Wer international unternehmerisch erfolgreich tätig sein will, der sollte sich auf die Kultur des ins Auge gefassten Auslandsmarktes einstellen. Andernfalls ist die Gefahr groß, dass kulturell bedingte Missverständnisse zum Scheitern eines Geschäftes führen. Blog:subsahara-afrika möchte mit einer Artikelserie über einzelne Länder südlich der Sahara dazu beitragen, interkulturelle Kompetenz zu fördern. Ziel der Serie ist es, für landesspezifische Besonderheiten und Gepflogenheiten zu sensibilisieren und eine weitergehende Auseinandersetzung mit den (Geschäfts-)Kulturen Afrikas anzuregen.

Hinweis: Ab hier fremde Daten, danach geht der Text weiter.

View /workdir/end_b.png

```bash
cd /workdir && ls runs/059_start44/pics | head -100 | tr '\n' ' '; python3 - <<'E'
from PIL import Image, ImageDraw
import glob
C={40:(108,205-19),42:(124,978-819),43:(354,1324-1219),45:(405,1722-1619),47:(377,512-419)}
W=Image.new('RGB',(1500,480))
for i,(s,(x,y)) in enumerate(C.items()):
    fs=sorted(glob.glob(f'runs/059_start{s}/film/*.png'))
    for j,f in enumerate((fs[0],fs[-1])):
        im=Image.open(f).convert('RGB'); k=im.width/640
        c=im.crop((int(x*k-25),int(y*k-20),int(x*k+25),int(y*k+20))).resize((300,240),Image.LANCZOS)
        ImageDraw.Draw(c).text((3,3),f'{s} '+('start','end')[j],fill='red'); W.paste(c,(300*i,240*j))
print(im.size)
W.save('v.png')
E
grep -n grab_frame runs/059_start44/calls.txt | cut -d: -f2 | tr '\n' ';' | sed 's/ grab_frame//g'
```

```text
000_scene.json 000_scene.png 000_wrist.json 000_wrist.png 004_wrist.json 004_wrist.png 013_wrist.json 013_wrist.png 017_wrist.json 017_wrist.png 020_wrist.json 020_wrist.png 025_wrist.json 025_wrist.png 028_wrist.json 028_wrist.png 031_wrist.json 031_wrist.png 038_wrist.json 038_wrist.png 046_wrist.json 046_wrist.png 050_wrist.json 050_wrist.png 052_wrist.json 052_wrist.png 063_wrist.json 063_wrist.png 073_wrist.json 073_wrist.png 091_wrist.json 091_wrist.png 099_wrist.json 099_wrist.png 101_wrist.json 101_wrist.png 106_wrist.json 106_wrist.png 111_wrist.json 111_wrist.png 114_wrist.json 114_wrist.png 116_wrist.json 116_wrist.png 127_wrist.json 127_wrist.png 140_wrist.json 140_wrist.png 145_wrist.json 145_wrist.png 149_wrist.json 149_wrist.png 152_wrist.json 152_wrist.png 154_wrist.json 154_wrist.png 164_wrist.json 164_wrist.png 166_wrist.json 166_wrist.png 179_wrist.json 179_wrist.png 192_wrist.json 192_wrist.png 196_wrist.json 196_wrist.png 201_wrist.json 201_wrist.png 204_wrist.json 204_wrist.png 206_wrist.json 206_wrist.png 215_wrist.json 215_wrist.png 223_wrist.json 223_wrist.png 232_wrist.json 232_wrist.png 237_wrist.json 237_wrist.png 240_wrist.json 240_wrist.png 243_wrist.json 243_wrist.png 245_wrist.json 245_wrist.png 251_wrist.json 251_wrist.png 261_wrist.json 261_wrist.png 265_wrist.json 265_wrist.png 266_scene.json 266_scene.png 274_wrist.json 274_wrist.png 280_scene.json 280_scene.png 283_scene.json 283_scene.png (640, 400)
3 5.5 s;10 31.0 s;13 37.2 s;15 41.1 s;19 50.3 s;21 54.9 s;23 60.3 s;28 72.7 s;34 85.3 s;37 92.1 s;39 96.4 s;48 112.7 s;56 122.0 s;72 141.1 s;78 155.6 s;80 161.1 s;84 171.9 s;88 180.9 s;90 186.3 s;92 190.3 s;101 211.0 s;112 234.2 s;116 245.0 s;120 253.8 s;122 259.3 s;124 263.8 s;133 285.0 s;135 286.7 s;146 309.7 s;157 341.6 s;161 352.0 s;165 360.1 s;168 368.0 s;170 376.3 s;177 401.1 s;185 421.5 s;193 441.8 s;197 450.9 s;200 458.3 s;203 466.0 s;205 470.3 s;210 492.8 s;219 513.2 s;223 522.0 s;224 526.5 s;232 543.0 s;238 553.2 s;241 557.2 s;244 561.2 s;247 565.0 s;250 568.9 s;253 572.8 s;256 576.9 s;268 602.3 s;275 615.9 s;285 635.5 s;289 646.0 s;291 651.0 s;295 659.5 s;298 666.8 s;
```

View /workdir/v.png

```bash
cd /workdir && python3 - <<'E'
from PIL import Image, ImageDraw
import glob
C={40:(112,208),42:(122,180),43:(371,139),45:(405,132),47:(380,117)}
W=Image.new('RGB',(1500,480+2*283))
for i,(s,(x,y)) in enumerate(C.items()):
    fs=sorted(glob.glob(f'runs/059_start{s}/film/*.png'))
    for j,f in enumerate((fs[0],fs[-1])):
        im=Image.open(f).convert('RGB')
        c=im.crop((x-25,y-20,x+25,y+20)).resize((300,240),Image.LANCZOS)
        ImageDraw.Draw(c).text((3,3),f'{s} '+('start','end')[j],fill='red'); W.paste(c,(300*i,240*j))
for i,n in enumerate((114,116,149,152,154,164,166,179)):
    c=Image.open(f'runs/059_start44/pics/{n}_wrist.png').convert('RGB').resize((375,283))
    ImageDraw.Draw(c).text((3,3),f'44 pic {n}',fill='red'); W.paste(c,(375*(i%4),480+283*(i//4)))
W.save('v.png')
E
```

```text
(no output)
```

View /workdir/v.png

flagge_keniaIm Fokus des fünften Teils der Serie steht das ostafrikanische Land Kenia. Blog:subsahara-afrika hat sieben Fragen an Elizabeth Horlemann gestellt, die sich als zertifizierte Trainerin mit Fragen der interkulturellen Kompetenz in Afrika auseinandersetzt.

Welche Faktoren sind für die kulturelle Prägung Kenias bestimmend?

Für 90 Prozent aller Kenianer ist ihre ethnische Zugehörigkeit wichtiger als ihre Staatsangehörigkeit. Etwa 96 Prozent der 35 Millionen Menschen in Kenia sind Afrikaner, die vor allem dem Bantu-, Niloten- oder Kuschiten-Volksstamm angehören. Mit insgesamt 52 Volksgruppen ist die kulturelle Vielfalt im Land enorm. Die Mehrzahl der Einwohner sind Christen, ca. 33 Prozent Katholiken und 45 Prozent Anglikaner. Ein Zehntel gehört dem muslimischen Glauben an. Die Amtssprachen sind Englisch und Suaheli. Nach blutigen Rebellionen wie dem Mau-Mau-Aufstand im Jahre 1956 erlangte die ehemalige britische Kronkolonie Kenia 1663 die volle Unabhängigkeit und erklärte sich zur Republik. Das dann etablierte Einparteiensystem wurde ab 1982 auf Drängen der internationalen Gebergemeinschaft in einem Demokratisierungsprozess reformiert. 1992 fanden die ersten freien Wahlen statt. Heute ist Kenia trotz vielseitiger Probleme der stabilste und wirtschaftlich stärkste Staat Ostafrikas.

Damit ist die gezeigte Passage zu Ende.